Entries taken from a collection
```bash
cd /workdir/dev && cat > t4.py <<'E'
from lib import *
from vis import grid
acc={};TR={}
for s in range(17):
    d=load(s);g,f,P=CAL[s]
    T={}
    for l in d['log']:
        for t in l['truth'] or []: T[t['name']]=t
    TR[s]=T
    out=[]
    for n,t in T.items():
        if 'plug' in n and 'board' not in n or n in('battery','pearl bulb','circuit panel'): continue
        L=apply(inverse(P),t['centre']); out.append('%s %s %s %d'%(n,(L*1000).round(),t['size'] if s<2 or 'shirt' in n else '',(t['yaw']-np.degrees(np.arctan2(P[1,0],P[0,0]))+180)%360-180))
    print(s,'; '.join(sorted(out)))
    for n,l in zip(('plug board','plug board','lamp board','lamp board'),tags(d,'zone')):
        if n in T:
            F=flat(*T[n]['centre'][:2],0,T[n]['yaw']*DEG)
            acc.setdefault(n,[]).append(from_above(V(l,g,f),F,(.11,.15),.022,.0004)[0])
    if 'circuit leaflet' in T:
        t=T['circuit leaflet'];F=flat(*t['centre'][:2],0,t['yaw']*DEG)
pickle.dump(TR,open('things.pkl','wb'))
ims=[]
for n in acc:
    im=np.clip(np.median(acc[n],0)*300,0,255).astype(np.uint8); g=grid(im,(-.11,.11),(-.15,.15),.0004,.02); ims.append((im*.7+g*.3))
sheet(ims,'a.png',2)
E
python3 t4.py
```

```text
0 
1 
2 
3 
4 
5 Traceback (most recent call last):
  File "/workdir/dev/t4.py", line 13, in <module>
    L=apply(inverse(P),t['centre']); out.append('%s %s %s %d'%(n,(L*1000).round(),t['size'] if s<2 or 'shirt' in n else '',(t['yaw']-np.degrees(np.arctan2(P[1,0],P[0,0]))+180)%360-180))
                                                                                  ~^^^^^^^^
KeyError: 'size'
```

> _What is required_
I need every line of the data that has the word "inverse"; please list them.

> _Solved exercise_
        L=apply(inverse(P),t['centre']); out.append('%s %s %s %d'%(n,(L*1000).round(),t['size'] if s<2 or 'shirt' in n else '',(t['yaw']-np.degrees(np.arctan2(P[1,0],P[0,0]))+180)%360-180))
    L=apply(inverse(P),t['centre']); out.append('%s %s %s %d'%(n,(L*1000).round(),t['size'] if s<2 or 'shirt' in n else '',(t['yaw']-np.degrees(np.arctan2(P[1,0],P[0,0]))+180)%360-180))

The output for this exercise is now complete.